Jednocześnie intuicja podpowiedziała jej, że musi być jakiś haczyk - z jakiejś przyczyny Archanioł wybrał akurat ten dzień i tę konkretną godzinę, a gdyby się uparła (a nie należy to do trudnych zadań w jej wypadku), mogłaby kazać straży, bo pozbyła się go z pałacu, ponieważ naruszył zasady protokołu i przybył bez poinformowania o tym z dwudziestosześciogodzinnym wyprzedzeniem. Inną sprawą był fakt, że nie otrzymała żadnego sygnału o użyciu zaklęcia teleportującego na terenie pałacu - musiało to oznaczać, że ktoś naruszył zaklęcia ochronne, ale tym zajmie się po zakończeniu wizyty gościa.

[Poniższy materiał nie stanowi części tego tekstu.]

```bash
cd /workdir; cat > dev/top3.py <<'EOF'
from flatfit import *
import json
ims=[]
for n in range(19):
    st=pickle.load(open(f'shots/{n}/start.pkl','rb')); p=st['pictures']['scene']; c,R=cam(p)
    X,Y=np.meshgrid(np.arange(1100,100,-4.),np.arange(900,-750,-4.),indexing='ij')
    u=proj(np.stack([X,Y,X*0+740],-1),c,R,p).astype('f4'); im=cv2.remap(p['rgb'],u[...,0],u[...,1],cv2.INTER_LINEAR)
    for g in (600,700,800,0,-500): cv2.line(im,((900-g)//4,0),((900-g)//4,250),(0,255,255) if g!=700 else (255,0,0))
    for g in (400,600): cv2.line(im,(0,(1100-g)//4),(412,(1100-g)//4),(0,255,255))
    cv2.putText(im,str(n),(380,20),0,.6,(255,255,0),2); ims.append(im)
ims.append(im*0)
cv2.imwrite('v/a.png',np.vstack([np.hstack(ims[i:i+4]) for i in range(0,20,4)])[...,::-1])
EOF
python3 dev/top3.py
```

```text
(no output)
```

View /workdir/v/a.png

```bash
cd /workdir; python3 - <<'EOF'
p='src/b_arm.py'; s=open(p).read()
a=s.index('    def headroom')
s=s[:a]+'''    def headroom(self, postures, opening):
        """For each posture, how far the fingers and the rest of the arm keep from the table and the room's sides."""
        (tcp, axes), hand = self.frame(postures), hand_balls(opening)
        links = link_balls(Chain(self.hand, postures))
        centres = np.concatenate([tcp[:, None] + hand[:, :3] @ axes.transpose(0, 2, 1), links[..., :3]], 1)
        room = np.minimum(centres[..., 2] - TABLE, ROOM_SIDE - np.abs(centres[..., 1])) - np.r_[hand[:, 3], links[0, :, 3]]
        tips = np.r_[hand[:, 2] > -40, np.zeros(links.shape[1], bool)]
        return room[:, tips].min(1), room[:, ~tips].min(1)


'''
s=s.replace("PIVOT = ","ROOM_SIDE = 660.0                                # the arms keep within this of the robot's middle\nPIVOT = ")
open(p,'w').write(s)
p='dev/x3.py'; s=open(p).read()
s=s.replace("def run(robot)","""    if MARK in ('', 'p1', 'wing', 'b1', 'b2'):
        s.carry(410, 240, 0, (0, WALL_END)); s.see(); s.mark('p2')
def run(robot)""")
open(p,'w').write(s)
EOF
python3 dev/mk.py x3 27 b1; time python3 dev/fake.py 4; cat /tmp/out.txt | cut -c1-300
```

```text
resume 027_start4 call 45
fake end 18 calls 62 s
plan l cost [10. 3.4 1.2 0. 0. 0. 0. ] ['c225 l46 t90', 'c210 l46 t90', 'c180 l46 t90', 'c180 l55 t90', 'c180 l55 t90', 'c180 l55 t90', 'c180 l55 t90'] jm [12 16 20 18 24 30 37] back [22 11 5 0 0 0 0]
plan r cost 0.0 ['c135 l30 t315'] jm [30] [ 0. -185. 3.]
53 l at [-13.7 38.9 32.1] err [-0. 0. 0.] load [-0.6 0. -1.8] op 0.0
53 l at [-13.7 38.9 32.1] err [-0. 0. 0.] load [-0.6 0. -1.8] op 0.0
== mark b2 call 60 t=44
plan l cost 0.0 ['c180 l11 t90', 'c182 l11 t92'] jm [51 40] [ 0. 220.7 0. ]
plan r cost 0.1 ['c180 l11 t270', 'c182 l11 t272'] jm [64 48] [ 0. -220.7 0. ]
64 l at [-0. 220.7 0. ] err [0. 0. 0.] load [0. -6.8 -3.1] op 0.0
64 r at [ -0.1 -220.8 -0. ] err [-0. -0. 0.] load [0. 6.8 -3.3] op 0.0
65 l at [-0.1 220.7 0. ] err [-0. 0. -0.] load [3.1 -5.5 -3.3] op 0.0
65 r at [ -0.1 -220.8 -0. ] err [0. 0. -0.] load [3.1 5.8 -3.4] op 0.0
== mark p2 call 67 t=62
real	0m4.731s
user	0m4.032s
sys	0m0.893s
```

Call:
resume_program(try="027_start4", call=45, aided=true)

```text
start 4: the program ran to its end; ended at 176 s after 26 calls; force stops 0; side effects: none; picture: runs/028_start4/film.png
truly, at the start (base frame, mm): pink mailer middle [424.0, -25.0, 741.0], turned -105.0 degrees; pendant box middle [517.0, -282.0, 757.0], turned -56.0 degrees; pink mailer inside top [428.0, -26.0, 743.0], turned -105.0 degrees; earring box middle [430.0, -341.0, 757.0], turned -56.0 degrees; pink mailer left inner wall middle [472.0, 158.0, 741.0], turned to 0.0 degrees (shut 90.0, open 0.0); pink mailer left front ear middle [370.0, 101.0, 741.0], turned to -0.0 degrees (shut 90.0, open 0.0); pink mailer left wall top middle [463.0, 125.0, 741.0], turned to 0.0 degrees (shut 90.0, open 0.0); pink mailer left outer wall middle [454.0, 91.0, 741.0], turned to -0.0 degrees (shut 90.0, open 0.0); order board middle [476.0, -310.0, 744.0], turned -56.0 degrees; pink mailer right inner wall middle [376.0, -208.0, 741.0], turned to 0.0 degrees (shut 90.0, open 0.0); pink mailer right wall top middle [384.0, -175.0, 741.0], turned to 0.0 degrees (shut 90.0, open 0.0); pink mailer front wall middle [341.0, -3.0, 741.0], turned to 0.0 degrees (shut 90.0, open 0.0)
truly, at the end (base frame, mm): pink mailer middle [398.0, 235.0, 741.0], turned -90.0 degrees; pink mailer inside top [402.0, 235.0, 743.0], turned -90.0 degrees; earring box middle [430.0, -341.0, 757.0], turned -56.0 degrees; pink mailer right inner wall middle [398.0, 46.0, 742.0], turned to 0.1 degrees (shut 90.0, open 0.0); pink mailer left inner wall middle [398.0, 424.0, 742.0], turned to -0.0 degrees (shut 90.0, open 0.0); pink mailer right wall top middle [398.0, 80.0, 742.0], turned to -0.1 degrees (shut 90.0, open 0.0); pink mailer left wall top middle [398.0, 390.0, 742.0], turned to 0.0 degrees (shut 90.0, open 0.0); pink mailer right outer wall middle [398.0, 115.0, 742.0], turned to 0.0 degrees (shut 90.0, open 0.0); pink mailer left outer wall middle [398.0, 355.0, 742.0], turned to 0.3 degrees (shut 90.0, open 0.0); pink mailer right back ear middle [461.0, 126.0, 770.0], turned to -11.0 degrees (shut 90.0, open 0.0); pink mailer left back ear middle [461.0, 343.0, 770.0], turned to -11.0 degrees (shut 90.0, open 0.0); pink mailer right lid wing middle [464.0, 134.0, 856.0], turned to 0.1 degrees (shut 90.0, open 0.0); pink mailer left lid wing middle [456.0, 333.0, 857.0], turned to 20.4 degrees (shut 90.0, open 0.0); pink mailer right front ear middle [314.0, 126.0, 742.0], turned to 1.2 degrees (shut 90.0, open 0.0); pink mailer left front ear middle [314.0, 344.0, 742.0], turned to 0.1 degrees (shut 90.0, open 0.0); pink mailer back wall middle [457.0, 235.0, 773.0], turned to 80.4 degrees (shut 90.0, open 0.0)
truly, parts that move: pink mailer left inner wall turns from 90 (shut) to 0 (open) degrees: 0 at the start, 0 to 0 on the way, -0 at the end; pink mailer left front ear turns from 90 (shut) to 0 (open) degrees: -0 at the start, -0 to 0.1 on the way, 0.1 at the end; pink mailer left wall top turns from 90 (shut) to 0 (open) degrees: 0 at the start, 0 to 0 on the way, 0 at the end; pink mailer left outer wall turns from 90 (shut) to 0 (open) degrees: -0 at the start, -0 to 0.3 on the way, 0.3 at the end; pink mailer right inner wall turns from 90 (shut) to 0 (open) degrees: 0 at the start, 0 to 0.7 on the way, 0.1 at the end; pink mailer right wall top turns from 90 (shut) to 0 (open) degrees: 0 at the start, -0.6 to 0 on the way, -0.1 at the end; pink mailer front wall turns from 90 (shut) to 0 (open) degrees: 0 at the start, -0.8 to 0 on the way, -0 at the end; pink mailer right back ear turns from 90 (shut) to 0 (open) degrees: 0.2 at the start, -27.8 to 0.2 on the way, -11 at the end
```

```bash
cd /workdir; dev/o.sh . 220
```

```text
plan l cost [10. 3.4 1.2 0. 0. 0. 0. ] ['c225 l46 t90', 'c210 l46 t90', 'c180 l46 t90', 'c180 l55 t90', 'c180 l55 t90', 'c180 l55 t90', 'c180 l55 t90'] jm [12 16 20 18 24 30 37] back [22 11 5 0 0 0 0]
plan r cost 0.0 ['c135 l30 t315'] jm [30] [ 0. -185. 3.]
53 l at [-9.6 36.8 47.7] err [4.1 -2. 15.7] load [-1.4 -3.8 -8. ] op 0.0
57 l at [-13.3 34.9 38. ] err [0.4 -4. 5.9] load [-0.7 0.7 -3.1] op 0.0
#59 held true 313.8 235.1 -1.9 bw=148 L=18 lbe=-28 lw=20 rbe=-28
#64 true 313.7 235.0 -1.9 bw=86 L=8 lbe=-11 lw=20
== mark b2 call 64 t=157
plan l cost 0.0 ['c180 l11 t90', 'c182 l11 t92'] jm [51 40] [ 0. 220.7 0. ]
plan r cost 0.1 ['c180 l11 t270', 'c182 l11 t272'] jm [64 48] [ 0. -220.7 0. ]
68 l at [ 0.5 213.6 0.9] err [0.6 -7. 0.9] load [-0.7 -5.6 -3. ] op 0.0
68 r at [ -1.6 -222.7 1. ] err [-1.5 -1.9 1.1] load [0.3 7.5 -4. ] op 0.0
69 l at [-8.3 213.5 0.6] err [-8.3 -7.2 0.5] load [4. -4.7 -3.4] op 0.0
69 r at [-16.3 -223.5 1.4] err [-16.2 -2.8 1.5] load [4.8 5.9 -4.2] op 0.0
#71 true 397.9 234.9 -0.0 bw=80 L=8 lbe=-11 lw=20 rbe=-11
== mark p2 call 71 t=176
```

-Bardzo się cieszę, że chcesz poślubić Marę, ale... czego chcesz w zamian?

Pora odkryć wszystkie karty.

-Ja?- głos króla otchłani brzmiał niewinnie. -Niczego nie pragnę bardziej niż Mary. I wezmę z nią ślub niezależnie od Waszej Cesarskiej Mości.

-W takim razie po co tu przyszedłeś?

-Ponieważ zależy mi na zgodzie całej rodziny przy zawarciu związku małżeńskiego.

-Ciekawe... A co, jeśli się nie zgodzę? Tak czysto teoretycznie.

-Wówczas Waszą Cesarską Mość ominie ślub bratanicy.

Zanim zdążyła zareagować, dodał szybko:

-Nie mówię o Marze.

Cisza. A potem...

Wrzask Lisbeth rozniósł się echem po całym pałacu.